Configuration part is done. Let's create a simple remote object class.
package org.example.flex;

import org.springframework.flex.remoting.RemotingDestination;
import org.springframework.stereotype.Service;

@Service
@RemotingDestination( value = "simpleService", channels = { "default-amf", "secure-amf" } )
public class SimpleService {
    public Boolean test() {
 return Boolean.TRUE;
    }
}
That's it! SimpleService is declared as simple POJO with @RemotingDestination annotation and will be discovered by Spring configuration and automatically published as remote object for "default-amf" and "secure-amf" channels.

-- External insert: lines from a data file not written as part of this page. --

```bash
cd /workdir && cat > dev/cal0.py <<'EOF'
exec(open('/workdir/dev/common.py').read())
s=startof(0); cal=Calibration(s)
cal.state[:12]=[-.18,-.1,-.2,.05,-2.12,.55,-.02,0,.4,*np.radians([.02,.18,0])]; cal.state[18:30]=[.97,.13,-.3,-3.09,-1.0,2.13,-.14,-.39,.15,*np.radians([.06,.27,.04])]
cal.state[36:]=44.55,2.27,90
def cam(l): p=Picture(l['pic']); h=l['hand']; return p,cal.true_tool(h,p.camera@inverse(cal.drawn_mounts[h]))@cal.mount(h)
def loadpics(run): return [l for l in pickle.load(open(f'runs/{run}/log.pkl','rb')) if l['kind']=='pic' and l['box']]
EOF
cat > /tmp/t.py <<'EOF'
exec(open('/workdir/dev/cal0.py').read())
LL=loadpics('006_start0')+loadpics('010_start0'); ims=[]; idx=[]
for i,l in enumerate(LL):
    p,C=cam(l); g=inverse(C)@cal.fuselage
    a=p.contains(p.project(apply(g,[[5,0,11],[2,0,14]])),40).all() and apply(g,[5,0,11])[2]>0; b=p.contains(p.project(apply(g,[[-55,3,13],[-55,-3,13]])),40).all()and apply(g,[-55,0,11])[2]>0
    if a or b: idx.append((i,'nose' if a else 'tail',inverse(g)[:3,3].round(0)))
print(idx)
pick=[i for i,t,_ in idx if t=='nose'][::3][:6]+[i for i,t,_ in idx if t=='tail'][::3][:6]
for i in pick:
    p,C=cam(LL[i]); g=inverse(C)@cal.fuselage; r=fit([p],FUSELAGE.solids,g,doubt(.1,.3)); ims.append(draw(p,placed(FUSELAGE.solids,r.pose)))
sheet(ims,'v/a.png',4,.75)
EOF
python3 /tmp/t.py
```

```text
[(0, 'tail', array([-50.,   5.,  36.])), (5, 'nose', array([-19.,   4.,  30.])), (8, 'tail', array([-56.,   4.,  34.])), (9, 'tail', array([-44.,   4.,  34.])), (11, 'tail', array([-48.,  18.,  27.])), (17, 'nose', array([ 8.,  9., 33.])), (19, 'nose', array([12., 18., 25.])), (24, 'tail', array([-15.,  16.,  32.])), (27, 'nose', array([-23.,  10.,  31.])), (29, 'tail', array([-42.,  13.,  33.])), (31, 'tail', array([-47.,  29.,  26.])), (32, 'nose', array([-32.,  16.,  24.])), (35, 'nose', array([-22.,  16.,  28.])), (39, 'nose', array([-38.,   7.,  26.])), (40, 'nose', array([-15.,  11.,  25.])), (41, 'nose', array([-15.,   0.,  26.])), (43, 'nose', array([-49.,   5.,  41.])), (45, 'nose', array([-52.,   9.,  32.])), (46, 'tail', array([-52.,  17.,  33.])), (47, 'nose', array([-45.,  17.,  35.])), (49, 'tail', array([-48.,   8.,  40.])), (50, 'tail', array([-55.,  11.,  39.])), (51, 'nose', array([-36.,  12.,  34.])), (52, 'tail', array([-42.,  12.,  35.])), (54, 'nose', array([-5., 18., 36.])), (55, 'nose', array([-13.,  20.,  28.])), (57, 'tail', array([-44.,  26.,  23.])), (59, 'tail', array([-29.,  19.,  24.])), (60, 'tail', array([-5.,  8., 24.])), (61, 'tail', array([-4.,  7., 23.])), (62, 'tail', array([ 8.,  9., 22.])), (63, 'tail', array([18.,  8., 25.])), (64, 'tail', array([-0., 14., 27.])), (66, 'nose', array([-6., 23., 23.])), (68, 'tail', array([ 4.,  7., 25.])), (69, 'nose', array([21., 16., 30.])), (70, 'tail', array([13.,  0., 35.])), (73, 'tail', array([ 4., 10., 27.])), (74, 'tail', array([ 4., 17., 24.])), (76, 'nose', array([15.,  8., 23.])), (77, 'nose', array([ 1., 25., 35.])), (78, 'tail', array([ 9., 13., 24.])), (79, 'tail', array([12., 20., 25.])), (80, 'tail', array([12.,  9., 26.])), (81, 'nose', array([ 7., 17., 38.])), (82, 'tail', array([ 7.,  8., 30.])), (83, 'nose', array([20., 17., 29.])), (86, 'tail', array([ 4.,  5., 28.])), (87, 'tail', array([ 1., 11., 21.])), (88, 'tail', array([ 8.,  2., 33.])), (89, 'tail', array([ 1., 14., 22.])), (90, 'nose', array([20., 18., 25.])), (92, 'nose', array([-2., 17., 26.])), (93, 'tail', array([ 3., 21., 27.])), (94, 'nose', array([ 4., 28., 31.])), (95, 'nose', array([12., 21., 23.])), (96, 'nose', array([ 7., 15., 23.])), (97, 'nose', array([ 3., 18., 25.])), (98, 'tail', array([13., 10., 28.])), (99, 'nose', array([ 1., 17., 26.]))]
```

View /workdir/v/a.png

Integrating Spring Security is again just a few configuration lines. Here is an example:
<?xml version="1.0" encoding="UTF-8"?>
<beans xmlns="http://www.springframework.org/schema/beans"
  xmlns:security="http://www.springframework.org/schema/security"
  xmlns:context="http://www.springframework.org/schema/context"
  xmlns:flex="http://www.springframework.org/schema/flex"
  xmlns:xsi="http://www.w3.org/2001/XMLSchema-instance"
  xsi:schemaLocation="
 http://www.springframework.org/schema/context
 http://www.springframework.org/schema/context/spring-context-2.5.xsd  
 http://www.springframework.org/schema/beans
 http://www.springframework.org/schema/beans/spring-beans-2.5.xsd
 http://www.springframework.org/schema/flex
 http://www.springframework.org/schema/flex/spring-flex-1.0.xsd
 http://www.springframework.org/schema/security 
 http://www.springframework.org/schema/security/spring-security-3.0.xsd">

    <context:annotation-config />   
    <context:component-scan base-package="org.example.flex" />

    <bean id="authenticationProvider" class="org.example.flex.CustomAuthenticationProvider" /> 

    <security:authentication-manager alias="authenticationManager">
        <security:authentication-provider ref="authenticationProvider" />  
    </security:authentication-manager> 
  
    <flex:message-broker id="_messageBroker" services-config-path="/WEB-INF/flex/services-config.xml">
       <flex:message-service default-channels="default-amf, secure-amf" />     
       <flex:secured authentication-manager="authenticationManager" />        
    </flex:message-broker>   
</beans>
Spring Flex also provides a bunch of interesting features such as exception translators. It worthwhile to look at this project if you are developing Flex applications with Adobe BlazeDS.

2 comments:

Christian said...

What do you mean by @RemoteObject tag? I do not see that on your POJO code nor I could find it in my project.

Andriy Redko said...

Hi Chrisitian,

My mistake. It should be @RemotingDestination annotation, not a @RemoteObject. I updated the post. Thank you.